L’affaire se corse lorsque trois titres circulent sur la Toile : le single God Gave Me Everything, Visions Of Paradise et Everybody Getting High. Le son est de mauvaise qualité. Mais suffisant tout de même pour refroidir cruellement l'assistance. Du coup, nous attendons la suite avec une impatience toute relative. Où est Jimmy Rip ? Où est l'esprit errant ? Remplacés par Matt Clifford, dont la présence est maintenant confirmée. On entend enfin le single en radio. Plutôt pas mal, titre rock. Mais bon, Jagger qui bastonne un rock linéaire à 58 balais, quoi de neuf sous le soleil ? La sortie de l'album est repoussée et toujours aucune trace d’aucun autre titre sur le net... Le single sort enfin, couplé avec un inédit, Blue, et une version instrumentale de Goddess In The Doorway. Plutôt prometteur. D'autant que cet inédit est d'une meilleure tenue que la "face A" de l'objet.
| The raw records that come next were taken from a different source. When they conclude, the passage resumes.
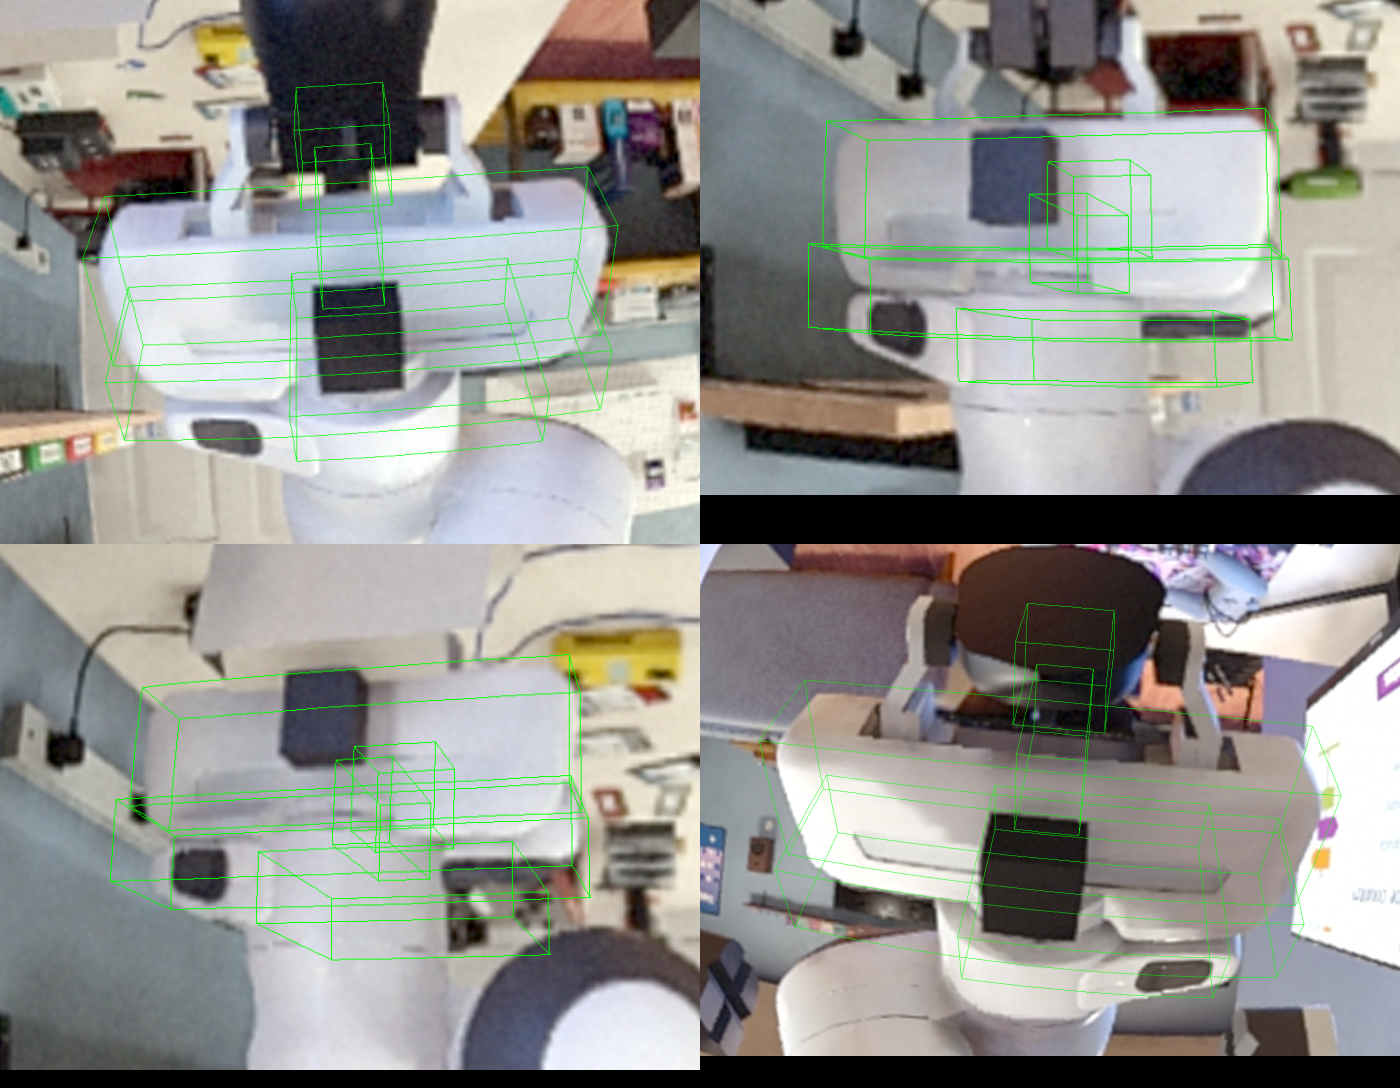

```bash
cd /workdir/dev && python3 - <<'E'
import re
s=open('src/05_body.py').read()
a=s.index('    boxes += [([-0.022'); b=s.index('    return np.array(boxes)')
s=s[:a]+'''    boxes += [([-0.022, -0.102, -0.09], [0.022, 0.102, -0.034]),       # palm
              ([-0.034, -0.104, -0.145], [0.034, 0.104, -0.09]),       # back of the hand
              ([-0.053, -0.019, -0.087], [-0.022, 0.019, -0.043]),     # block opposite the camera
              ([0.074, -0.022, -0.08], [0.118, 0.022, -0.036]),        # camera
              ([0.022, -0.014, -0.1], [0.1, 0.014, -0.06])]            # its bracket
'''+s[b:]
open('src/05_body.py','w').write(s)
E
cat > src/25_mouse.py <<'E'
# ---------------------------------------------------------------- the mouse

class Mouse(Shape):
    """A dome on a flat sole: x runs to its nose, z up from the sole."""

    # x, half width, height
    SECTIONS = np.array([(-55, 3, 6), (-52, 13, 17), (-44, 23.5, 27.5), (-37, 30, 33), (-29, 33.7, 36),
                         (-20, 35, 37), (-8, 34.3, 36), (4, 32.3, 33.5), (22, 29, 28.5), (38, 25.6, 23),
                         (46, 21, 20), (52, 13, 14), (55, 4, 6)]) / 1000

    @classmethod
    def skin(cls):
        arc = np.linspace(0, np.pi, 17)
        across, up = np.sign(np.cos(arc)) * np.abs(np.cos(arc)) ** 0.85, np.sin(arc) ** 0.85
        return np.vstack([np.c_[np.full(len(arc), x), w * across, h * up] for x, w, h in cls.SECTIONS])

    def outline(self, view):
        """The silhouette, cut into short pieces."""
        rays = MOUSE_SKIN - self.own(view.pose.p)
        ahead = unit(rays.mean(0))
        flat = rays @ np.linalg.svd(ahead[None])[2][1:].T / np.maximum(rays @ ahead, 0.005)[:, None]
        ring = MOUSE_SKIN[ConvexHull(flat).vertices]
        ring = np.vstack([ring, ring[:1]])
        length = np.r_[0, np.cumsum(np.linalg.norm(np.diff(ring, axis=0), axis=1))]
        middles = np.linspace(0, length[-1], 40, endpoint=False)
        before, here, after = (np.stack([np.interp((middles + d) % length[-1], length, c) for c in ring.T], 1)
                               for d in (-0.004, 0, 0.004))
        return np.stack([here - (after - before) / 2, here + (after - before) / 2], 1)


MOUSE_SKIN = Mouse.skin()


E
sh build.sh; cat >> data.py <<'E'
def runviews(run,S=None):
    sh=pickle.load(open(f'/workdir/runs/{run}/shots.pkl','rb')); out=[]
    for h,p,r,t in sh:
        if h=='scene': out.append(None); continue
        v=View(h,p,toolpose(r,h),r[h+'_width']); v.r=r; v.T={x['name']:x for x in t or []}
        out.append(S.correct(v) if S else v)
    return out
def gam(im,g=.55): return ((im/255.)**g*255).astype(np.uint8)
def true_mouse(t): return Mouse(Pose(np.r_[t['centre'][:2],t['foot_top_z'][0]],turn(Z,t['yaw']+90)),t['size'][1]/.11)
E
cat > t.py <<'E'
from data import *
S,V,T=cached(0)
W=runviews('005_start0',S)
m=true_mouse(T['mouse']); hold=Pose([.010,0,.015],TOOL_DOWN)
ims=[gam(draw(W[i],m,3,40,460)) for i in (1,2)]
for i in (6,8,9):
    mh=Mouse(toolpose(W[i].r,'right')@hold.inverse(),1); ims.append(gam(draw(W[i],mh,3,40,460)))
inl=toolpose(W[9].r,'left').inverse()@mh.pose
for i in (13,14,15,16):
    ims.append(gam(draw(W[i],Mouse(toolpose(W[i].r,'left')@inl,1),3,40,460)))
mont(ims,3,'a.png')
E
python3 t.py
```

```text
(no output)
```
L'affaire est dans le sac quand, deux jours avant la sortie, on le trouve enfin sur le réseau. Son normal, presque complet (il manque le dernier titre). On se pose, on écoute, sur la chaîne hi-fi. Ça commence avec ce titre qu'on avait trouvé trop dégoulinant de violons, Visions Of Paradise, qui sonne plutôt bien dans le fond, très "catchy", et qui sera d'ailleurs le deuxième simple. Joy ensuite, le duo avec Bono. Là aussi, ça tient la route. Dancing In the Starlight, ballade up-tempo, remplit son office sans problème. God Gave Me Everything apparaît tout compte fait comme le maillon faible, avec Everybody Getting High. Au revoir ! Puis Hide Away, excellent tribute à la musique de jeunes d'aujourd’hui, et le morceau titre, qui remporte la palme de meilleur chanson de l'album. Un rock éthéré, aux paroles obscures, du bon Jagger, enfin ! Les trois inévitables ballades jaggeriennes sont sans intérêt : Don't Call Me Up, Too Far Gone et Brand New Set Of Rules. On zappe ! Restent Lucky Day et Gun. La première est une nouvelle incursion dans les sonorités "modernes", pas inintéressante et qui rappelle un peu l'excellent (si si...) Sweet Thing ; la seconde un rock bien plus inspiré que le Kravitz, bastonné par Pete Qui. Enfin, pour la bonne bouche, on trouve sur le Net un titre bonus qui sortira en "face B" de "Visions Of Paradise", If Things Could Be Different. Une chouette ballade acoustique up-tempo qui aurait bien remplacé Too Far Gone, au hasard...

Au final, qu'avons-nous dans les mains ? Une galette loin, très loin d'être aussi habitée et inspirée que "Wandering Spirit", mais tout de même meilleur que les deux premiers opus. Pas difficile diront certains. C'est vrai, mais on a frôlé la catastrophe... "Goddess In The Doorway" est bel et bien un album de Mick Jagger, un disque qui lui ressemble finalement assez. Commercial ? Oui, et alors ? Mick est commercial ! Il ne cède pas à toutes les modes, contrairement au mauvais procès qu'on peut lui faire ici ou là. Il les suit, tout simplement, en faisant la musique qu'il aime. "Wandering Spirit" était un disque de guitariste (Jimmy Rip). C'est sans doute ce qu'il manque à cet opus, quelques titres de la trempe de Wandering Spirit (le morceau) ou Wired All Night. On s'en contentera, même si l'épreuve du temps a rangé ce CD aux côtés de ceux qui restent sous la poussière, pour la collec'.